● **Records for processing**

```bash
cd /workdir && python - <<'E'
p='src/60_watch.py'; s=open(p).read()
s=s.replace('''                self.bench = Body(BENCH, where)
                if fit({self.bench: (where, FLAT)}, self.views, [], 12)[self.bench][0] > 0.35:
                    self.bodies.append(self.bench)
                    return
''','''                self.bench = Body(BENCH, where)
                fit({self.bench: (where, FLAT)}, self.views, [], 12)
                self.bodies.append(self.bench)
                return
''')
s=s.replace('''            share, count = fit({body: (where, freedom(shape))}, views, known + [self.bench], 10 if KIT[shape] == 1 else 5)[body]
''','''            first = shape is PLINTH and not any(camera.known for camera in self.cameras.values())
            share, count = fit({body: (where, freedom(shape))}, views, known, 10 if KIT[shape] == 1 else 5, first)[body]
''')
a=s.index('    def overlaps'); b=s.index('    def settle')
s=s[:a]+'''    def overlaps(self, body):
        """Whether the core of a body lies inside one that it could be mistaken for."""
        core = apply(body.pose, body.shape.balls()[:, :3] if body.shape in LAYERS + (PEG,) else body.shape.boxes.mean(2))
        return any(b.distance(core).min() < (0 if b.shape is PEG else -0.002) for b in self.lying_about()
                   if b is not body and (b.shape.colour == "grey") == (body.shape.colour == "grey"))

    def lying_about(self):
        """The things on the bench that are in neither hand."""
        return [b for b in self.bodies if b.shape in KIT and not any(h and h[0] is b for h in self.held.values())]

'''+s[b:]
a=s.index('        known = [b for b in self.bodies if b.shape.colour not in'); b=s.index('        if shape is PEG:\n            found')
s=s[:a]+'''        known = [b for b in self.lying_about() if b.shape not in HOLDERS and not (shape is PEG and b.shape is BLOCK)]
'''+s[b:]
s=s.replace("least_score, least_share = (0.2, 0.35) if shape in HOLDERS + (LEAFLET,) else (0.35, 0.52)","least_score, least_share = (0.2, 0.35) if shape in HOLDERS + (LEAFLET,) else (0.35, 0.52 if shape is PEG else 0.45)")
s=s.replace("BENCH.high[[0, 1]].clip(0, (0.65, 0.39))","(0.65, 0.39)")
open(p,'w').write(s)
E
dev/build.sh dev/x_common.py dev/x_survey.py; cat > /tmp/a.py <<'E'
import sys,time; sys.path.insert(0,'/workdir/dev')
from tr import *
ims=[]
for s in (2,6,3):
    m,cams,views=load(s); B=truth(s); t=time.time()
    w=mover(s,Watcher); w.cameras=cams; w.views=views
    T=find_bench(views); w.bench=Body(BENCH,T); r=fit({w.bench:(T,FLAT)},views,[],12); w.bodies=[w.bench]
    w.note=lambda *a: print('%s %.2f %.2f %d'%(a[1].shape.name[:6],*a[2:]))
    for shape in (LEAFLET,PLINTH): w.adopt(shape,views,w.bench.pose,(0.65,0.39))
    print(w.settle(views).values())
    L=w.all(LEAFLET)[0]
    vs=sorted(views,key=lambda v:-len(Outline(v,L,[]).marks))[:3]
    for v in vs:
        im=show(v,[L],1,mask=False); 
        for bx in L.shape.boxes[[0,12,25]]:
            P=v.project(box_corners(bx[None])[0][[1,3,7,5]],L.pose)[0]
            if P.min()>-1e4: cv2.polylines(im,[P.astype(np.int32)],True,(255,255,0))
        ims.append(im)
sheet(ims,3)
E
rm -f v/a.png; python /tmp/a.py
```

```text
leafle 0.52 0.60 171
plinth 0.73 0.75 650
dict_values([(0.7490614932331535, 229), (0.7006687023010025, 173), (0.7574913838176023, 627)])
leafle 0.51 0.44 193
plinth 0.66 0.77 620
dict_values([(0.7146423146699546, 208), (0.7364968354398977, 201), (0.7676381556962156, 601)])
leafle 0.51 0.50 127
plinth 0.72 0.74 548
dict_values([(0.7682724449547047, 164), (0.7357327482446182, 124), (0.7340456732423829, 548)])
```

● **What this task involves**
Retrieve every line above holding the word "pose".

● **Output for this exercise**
        core = apply(body.pose, body.shape.balls()[:, :3] if body.shape in LAYERS + (PEG,) else body.shape.boxes.mean(2))
    for shape in (LEAFLET,PLINTH): w.adopt(shape,views,w.bench.pose,(0.65,0.39))
            P=v.project(box_corners(bx[None])[0][[1,3,7,5]],L.pose)[0]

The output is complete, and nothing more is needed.